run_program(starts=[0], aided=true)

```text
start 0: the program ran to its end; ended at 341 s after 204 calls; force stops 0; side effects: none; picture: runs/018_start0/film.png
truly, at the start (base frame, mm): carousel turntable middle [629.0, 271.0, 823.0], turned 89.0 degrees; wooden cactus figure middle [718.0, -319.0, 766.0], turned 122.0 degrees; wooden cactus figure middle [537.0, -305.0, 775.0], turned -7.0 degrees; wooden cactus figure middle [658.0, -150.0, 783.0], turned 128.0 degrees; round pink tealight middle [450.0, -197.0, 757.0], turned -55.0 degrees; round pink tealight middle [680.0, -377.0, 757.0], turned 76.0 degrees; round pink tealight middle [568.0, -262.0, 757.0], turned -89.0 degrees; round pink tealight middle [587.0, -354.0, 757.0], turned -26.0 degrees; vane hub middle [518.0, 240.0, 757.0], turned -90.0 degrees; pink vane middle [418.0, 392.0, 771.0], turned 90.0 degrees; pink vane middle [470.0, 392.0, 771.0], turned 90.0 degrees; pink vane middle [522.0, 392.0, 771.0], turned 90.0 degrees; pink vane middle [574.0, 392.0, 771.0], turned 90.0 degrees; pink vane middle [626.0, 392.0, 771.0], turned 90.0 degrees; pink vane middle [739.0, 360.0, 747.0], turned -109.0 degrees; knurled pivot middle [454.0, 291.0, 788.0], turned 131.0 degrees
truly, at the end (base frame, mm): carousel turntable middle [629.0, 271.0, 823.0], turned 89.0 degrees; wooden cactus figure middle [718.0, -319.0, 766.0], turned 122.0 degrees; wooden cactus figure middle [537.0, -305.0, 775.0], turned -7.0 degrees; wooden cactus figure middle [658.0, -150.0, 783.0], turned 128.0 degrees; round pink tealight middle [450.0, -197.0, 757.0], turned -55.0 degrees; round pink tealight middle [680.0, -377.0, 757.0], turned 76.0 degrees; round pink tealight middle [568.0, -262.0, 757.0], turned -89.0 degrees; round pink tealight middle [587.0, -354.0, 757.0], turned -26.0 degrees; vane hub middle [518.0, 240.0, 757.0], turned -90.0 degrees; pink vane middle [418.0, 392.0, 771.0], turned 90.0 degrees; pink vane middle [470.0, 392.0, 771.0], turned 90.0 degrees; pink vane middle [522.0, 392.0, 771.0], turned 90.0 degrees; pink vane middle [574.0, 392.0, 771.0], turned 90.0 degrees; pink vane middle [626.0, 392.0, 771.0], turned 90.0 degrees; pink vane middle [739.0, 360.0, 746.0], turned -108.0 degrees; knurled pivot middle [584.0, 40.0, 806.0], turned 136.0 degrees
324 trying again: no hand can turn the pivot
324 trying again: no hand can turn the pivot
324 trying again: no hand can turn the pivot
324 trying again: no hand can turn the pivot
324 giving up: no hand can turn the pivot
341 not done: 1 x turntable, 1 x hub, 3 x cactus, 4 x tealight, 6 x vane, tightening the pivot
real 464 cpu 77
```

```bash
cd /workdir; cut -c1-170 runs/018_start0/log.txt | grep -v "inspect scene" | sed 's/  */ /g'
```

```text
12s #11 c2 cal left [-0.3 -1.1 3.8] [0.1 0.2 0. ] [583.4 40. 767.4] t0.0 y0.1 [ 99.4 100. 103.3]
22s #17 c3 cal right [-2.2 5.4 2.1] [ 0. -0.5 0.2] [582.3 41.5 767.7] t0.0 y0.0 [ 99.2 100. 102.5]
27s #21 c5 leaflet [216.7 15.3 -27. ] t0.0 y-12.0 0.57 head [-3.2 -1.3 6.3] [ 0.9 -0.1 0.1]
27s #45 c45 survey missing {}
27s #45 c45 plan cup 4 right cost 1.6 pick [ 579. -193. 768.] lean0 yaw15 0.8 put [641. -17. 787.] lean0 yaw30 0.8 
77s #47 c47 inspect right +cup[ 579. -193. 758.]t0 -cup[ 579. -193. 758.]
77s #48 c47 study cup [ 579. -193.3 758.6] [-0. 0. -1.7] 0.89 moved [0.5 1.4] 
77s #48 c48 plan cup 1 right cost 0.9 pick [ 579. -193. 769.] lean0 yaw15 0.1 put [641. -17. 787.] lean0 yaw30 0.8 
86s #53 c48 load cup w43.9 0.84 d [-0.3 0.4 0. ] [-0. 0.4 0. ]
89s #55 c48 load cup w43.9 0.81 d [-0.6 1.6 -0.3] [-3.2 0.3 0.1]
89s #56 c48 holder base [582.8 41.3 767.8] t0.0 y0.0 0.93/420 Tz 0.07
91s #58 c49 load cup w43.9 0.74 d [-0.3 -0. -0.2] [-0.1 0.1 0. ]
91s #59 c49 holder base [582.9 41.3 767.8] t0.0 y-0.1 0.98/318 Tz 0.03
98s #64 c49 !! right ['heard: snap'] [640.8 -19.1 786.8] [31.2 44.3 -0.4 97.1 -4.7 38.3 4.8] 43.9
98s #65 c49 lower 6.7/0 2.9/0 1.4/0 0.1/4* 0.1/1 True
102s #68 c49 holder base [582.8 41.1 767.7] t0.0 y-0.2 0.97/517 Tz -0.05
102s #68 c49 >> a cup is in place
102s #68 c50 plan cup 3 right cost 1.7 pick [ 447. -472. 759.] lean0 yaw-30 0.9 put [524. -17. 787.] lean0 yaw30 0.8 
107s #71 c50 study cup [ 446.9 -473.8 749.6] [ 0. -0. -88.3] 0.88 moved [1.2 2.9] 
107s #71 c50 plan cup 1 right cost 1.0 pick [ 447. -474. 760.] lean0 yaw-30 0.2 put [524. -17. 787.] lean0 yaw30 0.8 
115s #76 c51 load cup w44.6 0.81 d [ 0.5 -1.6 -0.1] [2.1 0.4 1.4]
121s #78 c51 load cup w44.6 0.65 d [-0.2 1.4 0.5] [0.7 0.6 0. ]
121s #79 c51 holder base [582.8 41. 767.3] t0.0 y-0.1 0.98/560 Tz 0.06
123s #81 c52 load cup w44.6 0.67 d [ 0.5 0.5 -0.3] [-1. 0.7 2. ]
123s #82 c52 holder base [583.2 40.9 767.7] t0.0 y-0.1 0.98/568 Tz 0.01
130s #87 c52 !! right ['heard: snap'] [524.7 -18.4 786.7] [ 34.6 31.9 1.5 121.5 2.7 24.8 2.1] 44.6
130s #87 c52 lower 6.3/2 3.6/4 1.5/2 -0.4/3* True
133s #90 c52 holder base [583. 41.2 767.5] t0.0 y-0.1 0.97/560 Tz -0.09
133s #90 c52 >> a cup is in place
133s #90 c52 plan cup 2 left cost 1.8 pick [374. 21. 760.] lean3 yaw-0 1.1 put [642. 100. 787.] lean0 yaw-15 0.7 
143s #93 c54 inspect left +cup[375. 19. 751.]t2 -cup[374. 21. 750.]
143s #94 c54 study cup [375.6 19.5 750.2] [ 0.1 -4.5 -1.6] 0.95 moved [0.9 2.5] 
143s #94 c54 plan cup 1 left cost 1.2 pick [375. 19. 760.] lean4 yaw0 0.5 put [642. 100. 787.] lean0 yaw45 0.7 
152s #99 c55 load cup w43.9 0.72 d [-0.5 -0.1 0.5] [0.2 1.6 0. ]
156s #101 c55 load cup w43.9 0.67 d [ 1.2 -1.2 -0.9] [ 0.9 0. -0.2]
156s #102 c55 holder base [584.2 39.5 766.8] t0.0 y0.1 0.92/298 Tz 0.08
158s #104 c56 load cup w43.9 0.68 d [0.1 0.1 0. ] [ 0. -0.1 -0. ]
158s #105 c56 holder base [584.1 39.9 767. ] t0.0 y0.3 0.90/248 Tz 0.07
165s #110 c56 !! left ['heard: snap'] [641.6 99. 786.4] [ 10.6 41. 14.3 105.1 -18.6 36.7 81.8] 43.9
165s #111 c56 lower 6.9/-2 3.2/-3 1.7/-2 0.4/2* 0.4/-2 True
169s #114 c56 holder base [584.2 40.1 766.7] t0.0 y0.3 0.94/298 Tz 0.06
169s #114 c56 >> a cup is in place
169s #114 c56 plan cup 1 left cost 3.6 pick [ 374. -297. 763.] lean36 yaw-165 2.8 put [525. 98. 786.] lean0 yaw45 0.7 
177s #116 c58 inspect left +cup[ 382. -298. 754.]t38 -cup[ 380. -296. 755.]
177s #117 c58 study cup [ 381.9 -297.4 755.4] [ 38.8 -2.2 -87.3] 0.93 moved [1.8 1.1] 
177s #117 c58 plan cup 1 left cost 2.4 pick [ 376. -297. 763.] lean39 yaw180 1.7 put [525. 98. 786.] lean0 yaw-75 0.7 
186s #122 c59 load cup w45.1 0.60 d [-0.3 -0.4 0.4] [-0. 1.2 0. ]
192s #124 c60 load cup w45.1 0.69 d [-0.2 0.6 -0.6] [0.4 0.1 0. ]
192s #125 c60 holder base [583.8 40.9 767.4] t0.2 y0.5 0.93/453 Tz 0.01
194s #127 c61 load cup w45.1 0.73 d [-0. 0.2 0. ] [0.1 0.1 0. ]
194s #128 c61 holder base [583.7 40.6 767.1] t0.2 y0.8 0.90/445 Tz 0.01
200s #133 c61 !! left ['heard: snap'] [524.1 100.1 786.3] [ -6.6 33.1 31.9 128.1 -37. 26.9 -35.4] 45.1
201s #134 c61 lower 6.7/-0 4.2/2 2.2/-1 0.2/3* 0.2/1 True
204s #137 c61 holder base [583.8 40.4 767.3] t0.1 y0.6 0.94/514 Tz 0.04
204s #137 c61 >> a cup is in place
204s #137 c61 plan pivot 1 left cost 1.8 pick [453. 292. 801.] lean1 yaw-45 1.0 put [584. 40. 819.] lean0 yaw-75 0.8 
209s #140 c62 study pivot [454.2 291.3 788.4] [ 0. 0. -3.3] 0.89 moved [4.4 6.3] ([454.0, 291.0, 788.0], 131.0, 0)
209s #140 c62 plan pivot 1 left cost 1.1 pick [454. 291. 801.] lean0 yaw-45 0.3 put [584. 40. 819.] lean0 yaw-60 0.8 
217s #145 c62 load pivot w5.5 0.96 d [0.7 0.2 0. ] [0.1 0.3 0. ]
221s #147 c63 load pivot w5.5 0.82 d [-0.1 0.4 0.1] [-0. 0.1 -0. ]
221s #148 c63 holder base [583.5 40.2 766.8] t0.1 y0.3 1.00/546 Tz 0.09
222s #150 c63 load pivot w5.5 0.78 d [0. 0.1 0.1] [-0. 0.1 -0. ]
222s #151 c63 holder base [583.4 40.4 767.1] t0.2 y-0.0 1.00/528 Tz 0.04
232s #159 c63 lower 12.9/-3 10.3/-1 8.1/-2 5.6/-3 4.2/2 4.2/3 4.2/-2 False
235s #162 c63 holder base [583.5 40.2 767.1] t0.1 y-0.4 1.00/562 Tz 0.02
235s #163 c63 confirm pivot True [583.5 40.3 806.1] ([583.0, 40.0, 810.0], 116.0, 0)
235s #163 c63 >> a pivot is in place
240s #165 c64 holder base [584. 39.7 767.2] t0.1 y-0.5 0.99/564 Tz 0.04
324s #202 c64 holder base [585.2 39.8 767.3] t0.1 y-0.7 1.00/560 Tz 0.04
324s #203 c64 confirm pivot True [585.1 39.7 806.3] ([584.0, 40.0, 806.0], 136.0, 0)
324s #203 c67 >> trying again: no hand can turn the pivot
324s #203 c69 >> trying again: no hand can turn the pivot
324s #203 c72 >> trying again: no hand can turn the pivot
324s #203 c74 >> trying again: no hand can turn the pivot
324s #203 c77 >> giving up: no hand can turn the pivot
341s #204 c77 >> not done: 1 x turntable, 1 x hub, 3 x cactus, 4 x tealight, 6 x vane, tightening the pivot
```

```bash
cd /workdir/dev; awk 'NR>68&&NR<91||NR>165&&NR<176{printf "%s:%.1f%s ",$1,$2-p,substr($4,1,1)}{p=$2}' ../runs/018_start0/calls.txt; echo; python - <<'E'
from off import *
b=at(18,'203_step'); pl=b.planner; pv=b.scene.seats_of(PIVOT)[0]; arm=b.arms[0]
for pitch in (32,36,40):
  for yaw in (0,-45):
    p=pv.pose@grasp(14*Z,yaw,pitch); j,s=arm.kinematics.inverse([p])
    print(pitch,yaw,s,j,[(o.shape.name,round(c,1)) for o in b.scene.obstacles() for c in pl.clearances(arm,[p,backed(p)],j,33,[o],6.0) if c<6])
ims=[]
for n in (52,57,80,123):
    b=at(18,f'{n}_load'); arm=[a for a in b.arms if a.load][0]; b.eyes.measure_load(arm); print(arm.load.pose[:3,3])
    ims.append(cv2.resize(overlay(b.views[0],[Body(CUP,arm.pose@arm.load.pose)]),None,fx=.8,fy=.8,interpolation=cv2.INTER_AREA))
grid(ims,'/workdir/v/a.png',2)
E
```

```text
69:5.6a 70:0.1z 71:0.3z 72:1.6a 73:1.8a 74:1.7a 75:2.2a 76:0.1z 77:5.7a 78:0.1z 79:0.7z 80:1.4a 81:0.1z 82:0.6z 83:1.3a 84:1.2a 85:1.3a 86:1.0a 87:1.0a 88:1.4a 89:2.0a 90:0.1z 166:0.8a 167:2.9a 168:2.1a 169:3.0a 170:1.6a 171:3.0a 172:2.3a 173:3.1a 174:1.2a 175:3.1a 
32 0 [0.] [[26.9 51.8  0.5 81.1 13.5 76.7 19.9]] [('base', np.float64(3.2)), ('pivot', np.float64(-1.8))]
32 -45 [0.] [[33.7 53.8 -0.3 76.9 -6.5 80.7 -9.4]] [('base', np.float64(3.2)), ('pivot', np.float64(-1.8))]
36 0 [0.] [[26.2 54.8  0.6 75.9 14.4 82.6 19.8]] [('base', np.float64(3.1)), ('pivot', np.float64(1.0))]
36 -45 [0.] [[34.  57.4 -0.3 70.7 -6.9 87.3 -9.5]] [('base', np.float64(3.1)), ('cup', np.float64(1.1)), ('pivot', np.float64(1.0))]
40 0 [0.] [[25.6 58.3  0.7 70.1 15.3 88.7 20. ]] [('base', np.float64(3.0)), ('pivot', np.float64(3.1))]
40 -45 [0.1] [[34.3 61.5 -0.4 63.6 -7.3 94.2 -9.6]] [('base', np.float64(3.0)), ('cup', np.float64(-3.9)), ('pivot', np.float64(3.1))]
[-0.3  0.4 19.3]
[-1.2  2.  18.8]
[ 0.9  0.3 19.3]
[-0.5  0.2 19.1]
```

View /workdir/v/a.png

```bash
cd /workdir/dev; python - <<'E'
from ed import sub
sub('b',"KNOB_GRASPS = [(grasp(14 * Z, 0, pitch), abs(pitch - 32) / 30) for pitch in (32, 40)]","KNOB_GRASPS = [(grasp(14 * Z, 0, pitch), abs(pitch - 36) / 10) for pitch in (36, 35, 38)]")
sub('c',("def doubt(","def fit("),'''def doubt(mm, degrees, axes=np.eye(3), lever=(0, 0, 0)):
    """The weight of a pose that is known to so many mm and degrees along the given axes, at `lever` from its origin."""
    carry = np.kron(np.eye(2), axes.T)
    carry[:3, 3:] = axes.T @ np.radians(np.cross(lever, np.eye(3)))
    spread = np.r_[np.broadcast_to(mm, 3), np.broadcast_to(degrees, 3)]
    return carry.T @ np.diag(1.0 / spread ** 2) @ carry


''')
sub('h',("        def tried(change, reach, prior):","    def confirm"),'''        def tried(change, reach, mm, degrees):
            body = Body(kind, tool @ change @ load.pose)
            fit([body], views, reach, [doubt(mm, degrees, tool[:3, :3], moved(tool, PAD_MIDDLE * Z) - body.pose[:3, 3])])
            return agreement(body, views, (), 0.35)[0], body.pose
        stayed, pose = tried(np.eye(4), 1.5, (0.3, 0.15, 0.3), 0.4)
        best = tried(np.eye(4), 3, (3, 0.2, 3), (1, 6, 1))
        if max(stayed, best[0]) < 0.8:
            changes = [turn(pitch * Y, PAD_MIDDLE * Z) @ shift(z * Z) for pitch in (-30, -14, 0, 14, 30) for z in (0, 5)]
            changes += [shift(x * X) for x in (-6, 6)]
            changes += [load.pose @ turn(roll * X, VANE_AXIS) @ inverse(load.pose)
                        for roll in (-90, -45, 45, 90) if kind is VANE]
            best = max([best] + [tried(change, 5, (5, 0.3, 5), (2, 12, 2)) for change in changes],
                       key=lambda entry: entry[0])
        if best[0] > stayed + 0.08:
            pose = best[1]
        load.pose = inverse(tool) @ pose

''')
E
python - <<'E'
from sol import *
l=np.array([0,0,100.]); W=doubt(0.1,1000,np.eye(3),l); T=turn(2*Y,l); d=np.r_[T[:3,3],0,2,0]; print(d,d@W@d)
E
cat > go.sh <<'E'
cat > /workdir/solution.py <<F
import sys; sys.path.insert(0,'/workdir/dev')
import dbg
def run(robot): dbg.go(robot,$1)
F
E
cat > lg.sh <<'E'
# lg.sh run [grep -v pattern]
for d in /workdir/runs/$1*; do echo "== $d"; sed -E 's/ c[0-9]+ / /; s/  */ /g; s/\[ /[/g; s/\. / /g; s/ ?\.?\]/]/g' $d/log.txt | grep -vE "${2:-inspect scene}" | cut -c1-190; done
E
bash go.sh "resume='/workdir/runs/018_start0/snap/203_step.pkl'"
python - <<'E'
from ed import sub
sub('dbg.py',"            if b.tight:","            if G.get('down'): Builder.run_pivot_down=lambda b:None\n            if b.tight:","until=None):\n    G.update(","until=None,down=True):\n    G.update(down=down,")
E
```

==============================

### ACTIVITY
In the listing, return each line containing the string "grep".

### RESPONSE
cd /workdir; cut -c1-170 runs/018_start0/log.txt | grep -v "inspect scene" | sed 's/  */ /g'
# lg.sh run [grep -v pattern]
for d in /workdir/runs/$1*; do echo "== $d"; sed -E 's/ c[0-9]+ / /; s/  */ /g; s/\[ /[/g; s/\. / /g; s/ ?\.?\]/]/g' $d/log.txt | grep -vE "${2:-inspect scene}" | cut -c1-190; done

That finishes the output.